I recovered but Kurenets was burning inside of me. The spilled blood was calling me and the urge of revenge was boiling in me. One day I received a letter from David Motosov, who had already reached Kurenets, asking me to join him there. I probably could have used some more rest, but I couldn't wait; there was no rest for me. I said goodbye to the Motosov family. I also said goodbye to the dear lovely doctor, the head of the hospital. A nurse took me all the way to Moscow, and from there I left on my way to Kurenets.

On a cold, rainy October day, I returned to my hometown, Kurenets. I came through the road of mourning, Cosita Street. I came to my home to the hills of dust. I found the few survivors. The streets were filled with Gentiles, the bloodsuckers. They were fancily dressed with our clothes, breathing the air as if nothing had happened. How painful it was and how paltry was my revenge.

One day I stood at the house of Kashtuk, a Gentile from the village, Litwinki. He became rich from the stolen possessions of the Jews. I opened his cabinets. I broke the crystals. I screamed, shouted, and handed him to the NKVD (the Russian police), but I truly knew that this was not revenge. This was not reprisal.

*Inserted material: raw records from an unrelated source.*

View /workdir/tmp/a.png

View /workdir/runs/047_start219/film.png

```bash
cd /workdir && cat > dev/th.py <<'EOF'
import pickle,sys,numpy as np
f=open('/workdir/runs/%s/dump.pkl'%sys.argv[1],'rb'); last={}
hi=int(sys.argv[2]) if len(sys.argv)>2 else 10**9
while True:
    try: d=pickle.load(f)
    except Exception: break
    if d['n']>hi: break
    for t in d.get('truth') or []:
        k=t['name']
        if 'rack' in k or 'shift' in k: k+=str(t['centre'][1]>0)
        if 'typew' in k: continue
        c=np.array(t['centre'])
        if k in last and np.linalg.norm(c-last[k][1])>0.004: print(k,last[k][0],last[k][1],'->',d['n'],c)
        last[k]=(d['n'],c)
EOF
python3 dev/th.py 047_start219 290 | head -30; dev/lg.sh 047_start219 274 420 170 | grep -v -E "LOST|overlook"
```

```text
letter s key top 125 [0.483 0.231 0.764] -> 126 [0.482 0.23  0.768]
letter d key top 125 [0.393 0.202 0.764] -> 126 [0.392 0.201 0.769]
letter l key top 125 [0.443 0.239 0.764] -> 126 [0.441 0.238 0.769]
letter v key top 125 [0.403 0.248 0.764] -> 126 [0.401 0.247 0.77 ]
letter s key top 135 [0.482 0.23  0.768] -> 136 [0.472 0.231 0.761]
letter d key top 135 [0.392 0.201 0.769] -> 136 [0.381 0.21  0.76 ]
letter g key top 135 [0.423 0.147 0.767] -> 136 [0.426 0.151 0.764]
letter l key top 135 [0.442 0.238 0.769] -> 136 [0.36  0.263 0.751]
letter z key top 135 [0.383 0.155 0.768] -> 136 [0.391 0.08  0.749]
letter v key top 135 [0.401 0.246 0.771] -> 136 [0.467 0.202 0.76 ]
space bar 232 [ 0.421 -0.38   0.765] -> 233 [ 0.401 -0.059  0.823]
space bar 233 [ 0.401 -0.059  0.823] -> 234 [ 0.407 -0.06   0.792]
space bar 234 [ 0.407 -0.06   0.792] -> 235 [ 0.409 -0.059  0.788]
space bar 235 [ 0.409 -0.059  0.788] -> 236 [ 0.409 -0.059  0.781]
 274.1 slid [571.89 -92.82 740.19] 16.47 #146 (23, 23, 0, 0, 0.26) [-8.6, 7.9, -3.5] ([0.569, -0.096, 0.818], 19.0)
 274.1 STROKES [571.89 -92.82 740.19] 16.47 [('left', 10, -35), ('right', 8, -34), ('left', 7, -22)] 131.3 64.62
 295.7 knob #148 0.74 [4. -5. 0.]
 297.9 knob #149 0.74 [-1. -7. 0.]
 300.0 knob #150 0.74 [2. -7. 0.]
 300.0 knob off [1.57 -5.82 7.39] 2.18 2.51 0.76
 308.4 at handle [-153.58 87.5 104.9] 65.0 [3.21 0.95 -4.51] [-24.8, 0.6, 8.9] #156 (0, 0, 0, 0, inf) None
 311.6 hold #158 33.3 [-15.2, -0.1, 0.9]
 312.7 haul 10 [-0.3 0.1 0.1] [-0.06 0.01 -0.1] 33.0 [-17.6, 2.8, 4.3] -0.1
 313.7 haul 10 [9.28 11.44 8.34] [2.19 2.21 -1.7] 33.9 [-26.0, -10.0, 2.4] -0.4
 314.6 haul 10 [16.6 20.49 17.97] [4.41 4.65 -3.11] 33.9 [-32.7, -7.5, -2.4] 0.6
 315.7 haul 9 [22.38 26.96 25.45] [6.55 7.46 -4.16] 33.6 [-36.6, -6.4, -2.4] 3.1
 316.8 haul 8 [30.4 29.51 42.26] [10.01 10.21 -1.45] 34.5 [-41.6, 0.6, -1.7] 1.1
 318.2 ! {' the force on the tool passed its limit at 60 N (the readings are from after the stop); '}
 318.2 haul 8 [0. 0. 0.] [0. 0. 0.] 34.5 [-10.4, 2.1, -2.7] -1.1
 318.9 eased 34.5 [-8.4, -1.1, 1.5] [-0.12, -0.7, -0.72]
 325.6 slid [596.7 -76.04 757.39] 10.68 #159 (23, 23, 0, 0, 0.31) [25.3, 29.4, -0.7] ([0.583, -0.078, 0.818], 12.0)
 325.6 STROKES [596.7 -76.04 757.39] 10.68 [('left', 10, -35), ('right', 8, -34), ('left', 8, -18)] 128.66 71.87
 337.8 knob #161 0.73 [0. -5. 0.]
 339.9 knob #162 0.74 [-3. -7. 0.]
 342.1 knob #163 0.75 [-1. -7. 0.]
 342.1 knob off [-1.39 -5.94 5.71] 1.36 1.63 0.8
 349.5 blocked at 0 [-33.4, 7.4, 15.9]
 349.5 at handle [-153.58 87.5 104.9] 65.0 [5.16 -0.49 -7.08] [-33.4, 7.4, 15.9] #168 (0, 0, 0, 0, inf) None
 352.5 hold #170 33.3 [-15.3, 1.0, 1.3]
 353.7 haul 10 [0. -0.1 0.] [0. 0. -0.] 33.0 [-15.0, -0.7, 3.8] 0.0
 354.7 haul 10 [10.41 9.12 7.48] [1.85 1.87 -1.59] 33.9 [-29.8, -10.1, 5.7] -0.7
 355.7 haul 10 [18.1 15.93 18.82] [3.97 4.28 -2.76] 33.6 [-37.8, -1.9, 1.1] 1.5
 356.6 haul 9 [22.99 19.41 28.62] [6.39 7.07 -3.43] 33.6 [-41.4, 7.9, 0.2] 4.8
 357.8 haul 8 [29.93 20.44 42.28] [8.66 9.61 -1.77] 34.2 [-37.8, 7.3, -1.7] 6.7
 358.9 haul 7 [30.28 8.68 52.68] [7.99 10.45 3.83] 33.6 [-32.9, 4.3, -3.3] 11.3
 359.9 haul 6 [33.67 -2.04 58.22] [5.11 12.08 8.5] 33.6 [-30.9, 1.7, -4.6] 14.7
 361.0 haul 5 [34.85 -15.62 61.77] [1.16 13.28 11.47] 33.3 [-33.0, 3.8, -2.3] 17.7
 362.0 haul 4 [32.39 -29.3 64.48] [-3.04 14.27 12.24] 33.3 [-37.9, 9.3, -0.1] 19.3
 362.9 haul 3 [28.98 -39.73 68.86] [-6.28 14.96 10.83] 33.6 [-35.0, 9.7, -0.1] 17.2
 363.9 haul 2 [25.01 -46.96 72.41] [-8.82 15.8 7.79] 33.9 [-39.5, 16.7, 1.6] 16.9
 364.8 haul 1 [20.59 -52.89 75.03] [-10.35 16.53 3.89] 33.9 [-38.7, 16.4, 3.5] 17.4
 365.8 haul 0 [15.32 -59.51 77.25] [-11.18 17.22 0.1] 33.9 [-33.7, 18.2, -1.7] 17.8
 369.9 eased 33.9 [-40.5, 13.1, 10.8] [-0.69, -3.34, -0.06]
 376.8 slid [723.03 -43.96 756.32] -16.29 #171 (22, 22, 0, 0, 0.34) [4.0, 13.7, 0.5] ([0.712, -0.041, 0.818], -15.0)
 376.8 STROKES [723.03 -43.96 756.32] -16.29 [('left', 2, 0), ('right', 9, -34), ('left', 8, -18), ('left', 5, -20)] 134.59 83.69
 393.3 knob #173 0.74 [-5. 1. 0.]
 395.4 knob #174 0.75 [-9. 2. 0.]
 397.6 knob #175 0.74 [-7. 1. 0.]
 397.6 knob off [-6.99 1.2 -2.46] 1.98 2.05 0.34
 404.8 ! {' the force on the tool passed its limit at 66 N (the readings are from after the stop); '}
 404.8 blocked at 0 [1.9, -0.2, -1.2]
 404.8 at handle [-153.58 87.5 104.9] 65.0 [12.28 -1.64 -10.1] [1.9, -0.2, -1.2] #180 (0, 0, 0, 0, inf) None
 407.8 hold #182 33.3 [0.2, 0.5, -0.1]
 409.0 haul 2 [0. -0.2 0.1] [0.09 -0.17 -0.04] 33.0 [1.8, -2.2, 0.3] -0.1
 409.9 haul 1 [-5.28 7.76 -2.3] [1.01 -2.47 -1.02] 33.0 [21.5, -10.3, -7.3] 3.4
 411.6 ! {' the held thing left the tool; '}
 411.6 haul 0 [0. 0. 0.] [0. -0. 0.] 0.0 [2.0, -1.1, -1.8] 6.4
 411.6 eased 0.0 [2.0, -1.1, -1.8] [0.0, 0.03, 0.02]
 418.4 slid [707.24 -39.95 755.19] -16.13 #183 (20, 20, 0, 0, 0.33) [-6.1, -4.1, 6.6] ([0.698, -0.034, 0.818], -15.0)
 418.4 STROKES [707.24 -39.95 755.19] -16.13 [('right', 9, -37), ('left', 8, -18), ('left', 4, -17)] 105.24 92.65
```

One day I stood in Vileyka and saw them hang the limping policeman, the leech that could never have enough of the Jewish blood. They brought him from Gomel. The killer escaped all the way to Gomel. He was accepted to a Russian army band, accepted as entertainer. He was found out while playing music. I watched him die and begged that they would let me throw stones at him. Nevertheless, how diminutive was my revenge.

Daily I stood on your mammoth grave, my town Kurenets, knowing that the eradication could never be vindicated. There will never be equal restitution. Every day I'll call upon you in my heart and ask "why?" Likewise, day after day I will have no reply.